To your first problem I can't speak intelligently on but scipy is generally well documented so I'd start reading through some of their stuff.

To your second problem a better designed filter would certainly help. You say the data is "non-stationary," do you know where it will be? Or what kind frequencies it might occupy? For example if the signal is centered around 1 of 3 frequencies that you know a-priori you could have three different filters and run the signal through all 3 (only one giving you the output you want of course).

If you don't know have that kind of knowledge about the signal I would first do a wider BPF, then do some peak detection, and apply a more stringent BPF when you know where the data you would like is located




ACCEPTED ANSWER

Score 1


Some sparse comments:

1) On the top picture: I can't comment on what is best between filt and filtfilt, though the shift in frequency of filtfilt is worrying. You can obtain a similar result by applying a low-pass filter to the filt signal.

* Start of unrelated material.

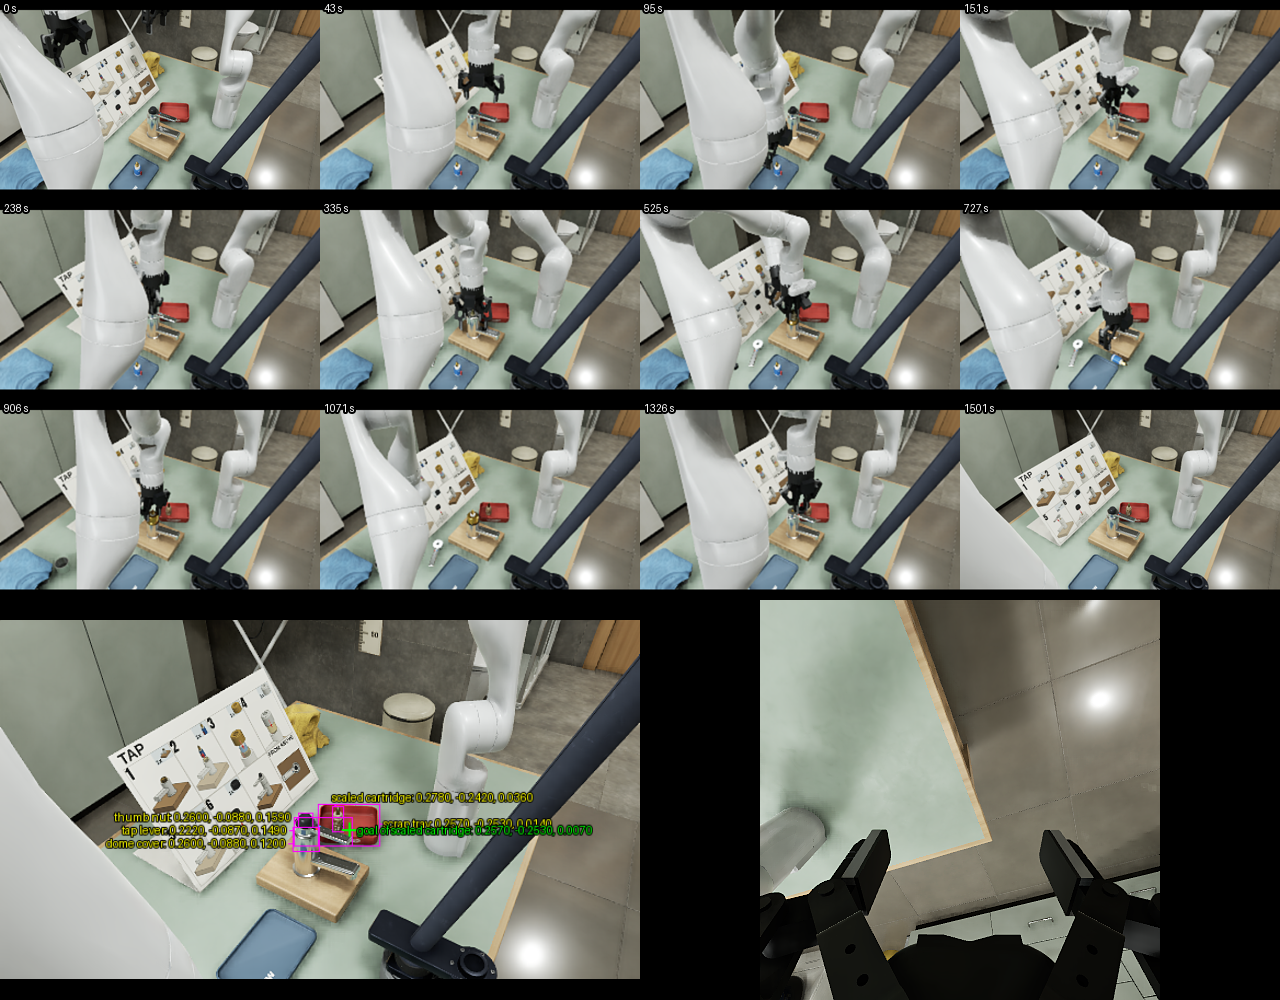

2) There isn't a "true" instantaneous frequency, unless the signal was specifically generated with a certain tone. In my experience unwrapping the phase of the Hilbert transform does a good job in many cases, though. It becomes less and less reliable as the ratio of noise to signal intensity grows.

3) Regarding the bottom picture, you say that sometimes you need a large bandpass filter. Is this because the signal is very long, and the instantaneous frequency moves around between 500 and 800 Hz? If so, you may want to proceed windowing the signal to a length at which the filtered signal has a distinct peak in the Fourier spectrum, extract that peak, tailor your bandbass filter to that peak, apply Hilbert to the windowed signal, extract the phase, filter the phase.

This is worth doing if you are sure the signal has other harmonics except noise and the one you are interested in, and it takes a while. Before doing so I would want to be sure the data I obtain is wrong.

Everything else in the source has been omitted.